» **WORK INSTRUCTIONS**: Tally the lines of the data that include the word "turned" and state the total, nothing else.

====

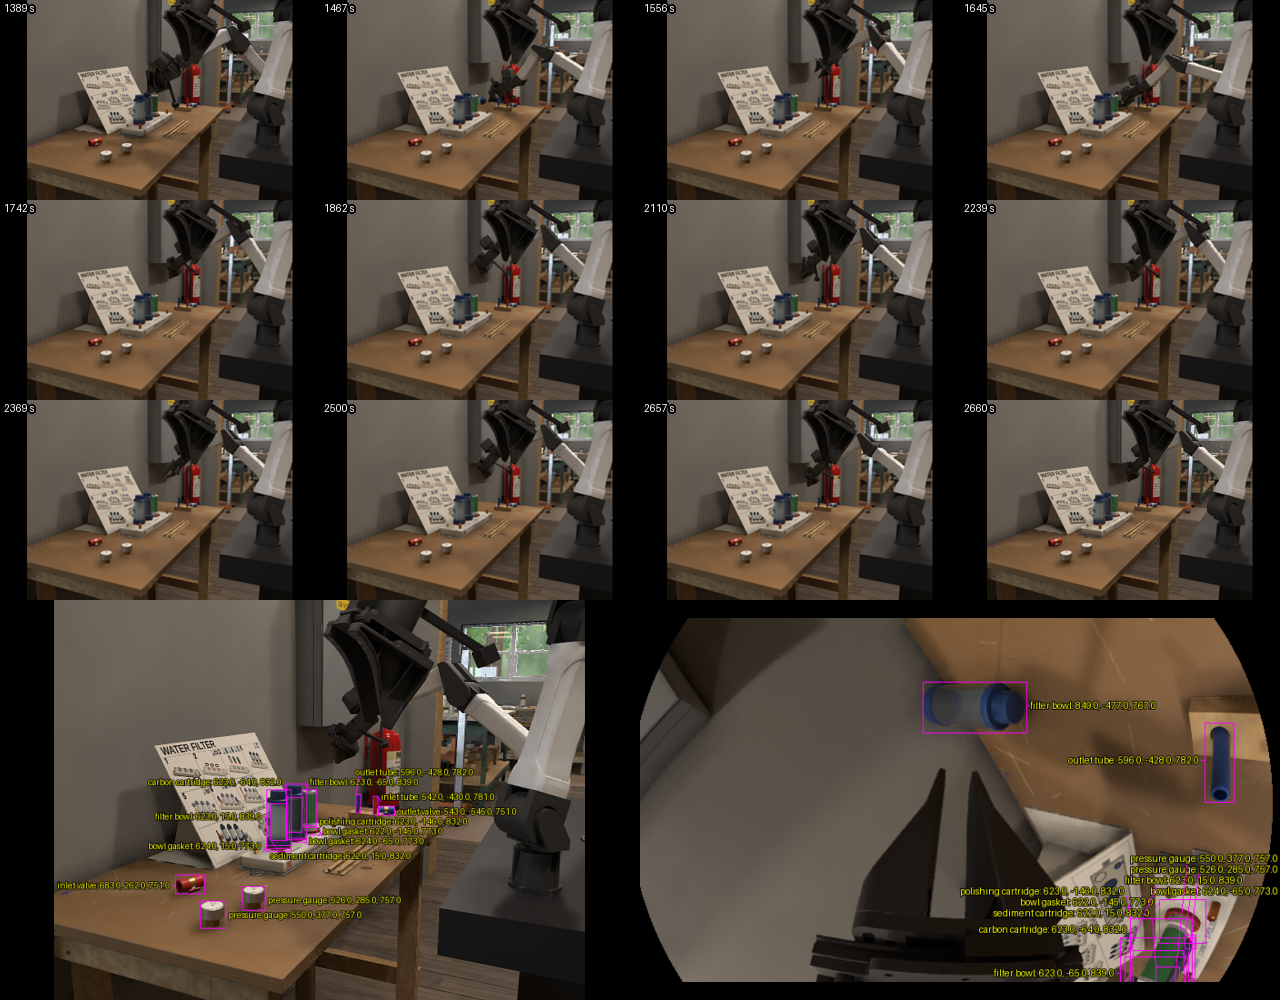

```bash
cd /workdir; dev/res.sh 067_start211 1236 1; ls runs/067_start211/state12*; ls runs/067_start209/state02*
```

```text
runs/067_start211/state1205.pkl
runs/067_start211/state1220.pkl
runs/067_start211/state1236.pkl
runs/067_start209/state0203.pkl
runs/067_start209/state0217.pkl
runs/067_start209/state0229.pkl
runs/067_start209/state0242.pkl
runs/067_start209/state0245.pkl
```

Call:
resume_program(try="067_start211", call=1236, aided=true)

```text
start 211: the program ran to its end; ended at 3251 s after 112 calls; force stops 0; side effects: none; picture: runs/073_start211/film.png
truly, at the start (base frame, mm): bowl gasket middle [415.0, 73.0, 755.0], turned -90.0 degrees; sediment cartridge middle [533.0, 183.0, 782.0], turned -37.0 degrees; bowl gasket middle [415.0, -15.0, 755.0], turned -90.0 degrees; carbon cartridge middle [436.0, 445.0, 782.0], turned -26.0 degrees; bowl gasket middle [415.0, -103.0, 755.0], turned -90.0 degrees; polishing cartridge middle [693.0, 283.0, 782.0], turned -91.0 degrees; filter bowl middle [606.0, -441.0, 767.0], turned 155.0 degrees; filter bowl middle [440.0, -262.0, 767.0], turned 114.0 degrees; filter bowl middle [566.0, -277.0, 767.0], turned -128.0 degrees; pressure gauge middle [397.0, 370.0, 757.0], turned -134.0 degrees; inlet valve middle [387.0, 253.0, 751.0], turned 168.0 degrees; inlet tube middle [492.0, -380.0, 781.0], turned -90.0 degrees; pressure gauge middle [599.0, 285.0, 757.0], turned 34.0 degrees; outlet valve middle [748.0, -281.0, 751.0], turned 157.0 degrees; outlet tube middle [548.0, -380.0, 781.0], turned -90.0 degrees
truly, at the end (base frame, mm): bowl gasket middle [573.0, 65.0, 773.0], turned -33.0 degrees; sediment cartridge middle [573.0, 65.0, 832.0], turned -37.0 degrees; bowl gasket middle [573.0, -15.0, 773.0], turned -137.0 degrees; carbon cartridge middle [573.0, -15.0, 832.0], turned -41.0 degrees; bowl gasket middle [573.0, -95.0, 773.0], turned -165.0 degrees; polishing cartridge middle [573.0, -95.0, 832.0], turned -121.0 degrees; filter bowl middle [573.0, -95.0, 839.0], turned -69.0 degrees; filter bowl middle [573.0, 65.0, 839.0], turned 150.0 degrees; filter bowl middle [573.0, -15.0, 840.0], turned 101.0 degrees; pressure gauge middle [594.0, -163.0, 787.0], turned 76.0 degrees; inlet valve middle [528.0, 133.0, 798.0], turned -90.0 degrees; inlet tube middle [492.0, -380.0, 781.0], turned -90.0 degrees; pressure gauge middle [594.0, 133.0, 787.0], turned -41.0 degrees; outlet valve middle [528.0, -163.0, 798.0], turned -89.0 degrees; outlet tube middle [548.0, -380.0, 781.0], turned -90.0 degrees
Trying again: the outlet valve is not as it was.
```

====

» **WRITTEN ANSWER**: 2